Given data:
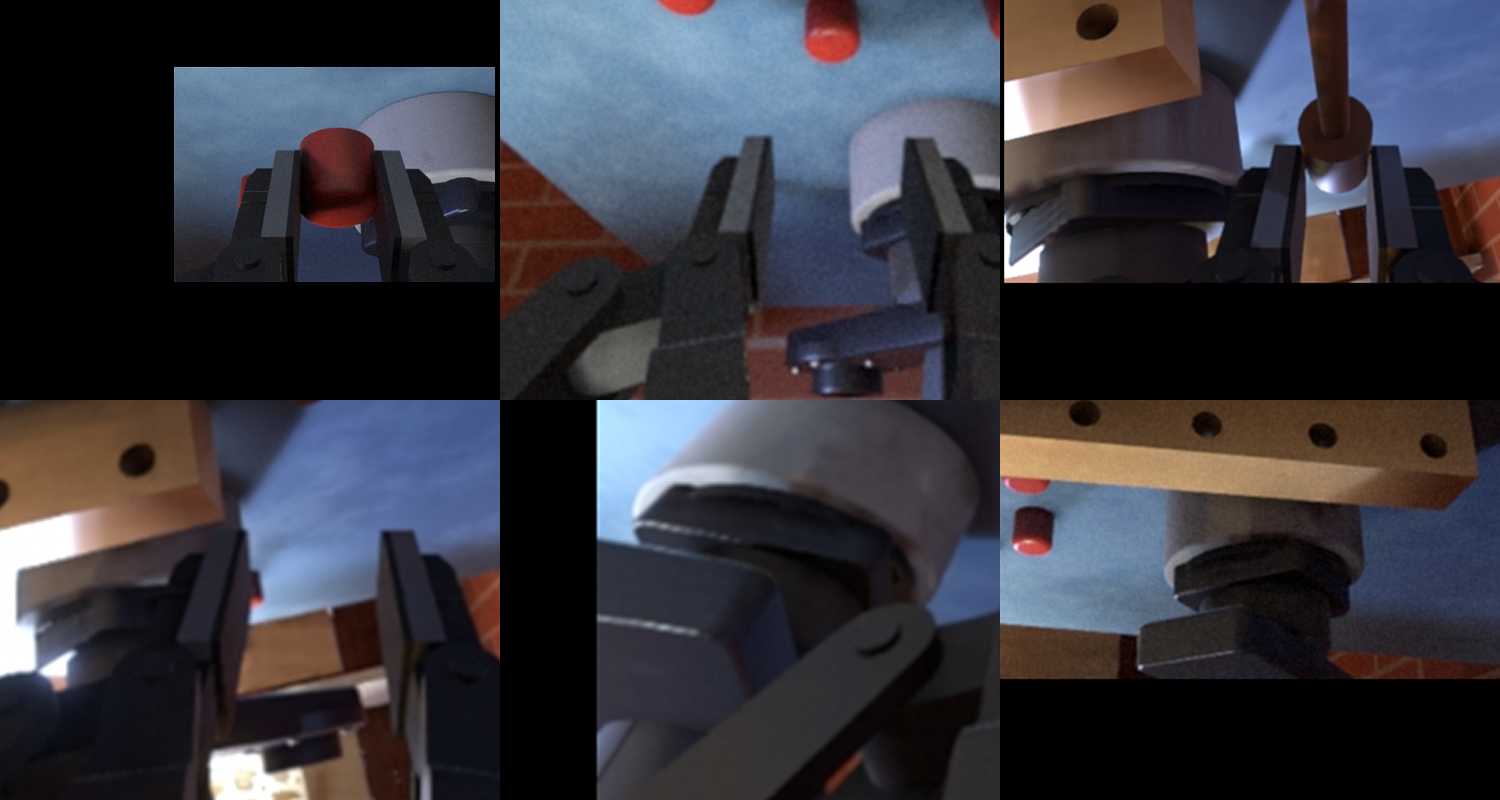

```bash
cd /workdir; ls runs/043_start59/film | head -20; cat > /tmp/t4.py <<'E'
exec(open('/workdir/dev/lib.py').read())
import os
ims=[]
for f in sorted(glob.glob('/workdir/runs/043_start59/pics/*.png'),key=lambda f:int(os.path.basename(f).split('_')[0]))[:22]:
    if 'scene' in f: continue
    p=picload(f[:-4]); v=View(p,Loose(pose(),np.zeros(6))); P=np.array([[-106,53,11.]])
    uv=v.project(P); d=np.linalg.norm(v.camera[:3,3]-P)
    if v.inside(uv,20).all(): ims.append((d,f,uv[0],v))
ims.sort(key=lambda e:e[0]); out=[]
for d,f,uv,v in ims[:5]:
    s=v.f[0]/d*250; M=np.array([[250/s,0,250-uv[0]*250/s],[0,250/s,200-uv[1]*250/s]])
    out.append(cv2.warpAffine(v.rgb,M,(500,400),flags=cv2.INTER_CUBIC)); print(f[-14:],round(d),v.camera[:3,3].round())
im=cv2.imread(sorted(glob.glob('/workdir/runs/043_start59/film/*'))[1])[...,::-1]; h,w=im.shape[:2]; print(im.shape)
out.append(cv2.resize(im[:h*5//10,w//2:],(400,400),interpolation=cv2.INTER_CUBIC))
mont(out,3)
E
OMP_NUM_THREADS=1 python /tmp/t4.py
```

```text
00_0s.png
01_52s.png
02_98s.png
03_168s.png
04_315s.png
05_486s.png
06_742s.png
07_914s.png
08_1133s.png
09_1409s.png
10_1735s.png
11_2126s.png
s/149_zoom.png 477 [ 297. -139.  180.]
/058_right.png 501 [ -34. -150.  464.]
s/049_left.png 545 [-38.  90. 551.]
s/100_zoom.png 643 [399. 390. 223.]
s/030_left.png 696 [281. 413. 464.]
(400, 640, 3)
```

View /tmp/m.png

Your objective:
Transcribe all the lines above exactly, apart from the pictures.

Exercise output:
```bash
cd /workdir; ls runs/043_start59/film | head -20; cat > /tmp/t4.py <<'E'
exec(open('/workdir/dev/lib.py').read())
import os
ims=[]
for f in sorted(glob.glob('/workdir/runs/043_start59/pics/*.png'),key=lambda f:int(os.path.basename(f).split('_')[0]))[:22]:
    if 'scene' in f: continue
    p=picload(f[:-4]); v=View(p,Loose(pose(),np.zeros(6))); P=np.array([[-106,53,11.]])
    uv=v.project(P); d=np.linalg.norm(v.camera[:3,3]-P)
    if v.inside(uv,20).all(): ims.append((d,f,uv[0],v))
ims.sort(key=lambda e:e[0]); out=[]
for d,f,uv,v in ims[:5]:
    s=v.f[0]/d*250; M=np.array([[250/s,0,250-uv[0]*250/s],[0,250/s,200-uv[1]*250/s]])
    out.append(cv2.warpAffine(v.rgb,M,(500,400),flags=cv2.INTER_CUBIC)); print(f[-14:],round(d),v.camera[:3,3].round())
im=cv2.imread(sorted(glob.glob('/workdir/runs/043_start59/film/*'))[1])[...,::-1]; h,w=im.shape[:2]; print(im.shape)
out.append(cv2.resize(im[:h*5//10,w//2:],(400,400),interpolation=cv2.INTER_CUBIC))
mont(out,3)
E
OMP_NUM_THREADS=1 python /tmp/t4.py
```

```text
00_0s.png
01_52s.png
02_98s.png
03_168s.png
04_315s.png
05_486s.png
06_742s.png
07_914s.png
08_1133s.png
09_1409s.png
10_1735s.png
11_2126s.png
s/149_zoom.png 477 [ 297. -139.  180.]
/058_right.png 501 [ -34. -150.  464.]
s/049_left.png 545 [-38.  90. 551.]
s/100_zoom.png 643 [399. 390. 223.]
s/030_left.png 696 [281. 413. 464.]
(400, 640, 3)
```

View /tmp/m.png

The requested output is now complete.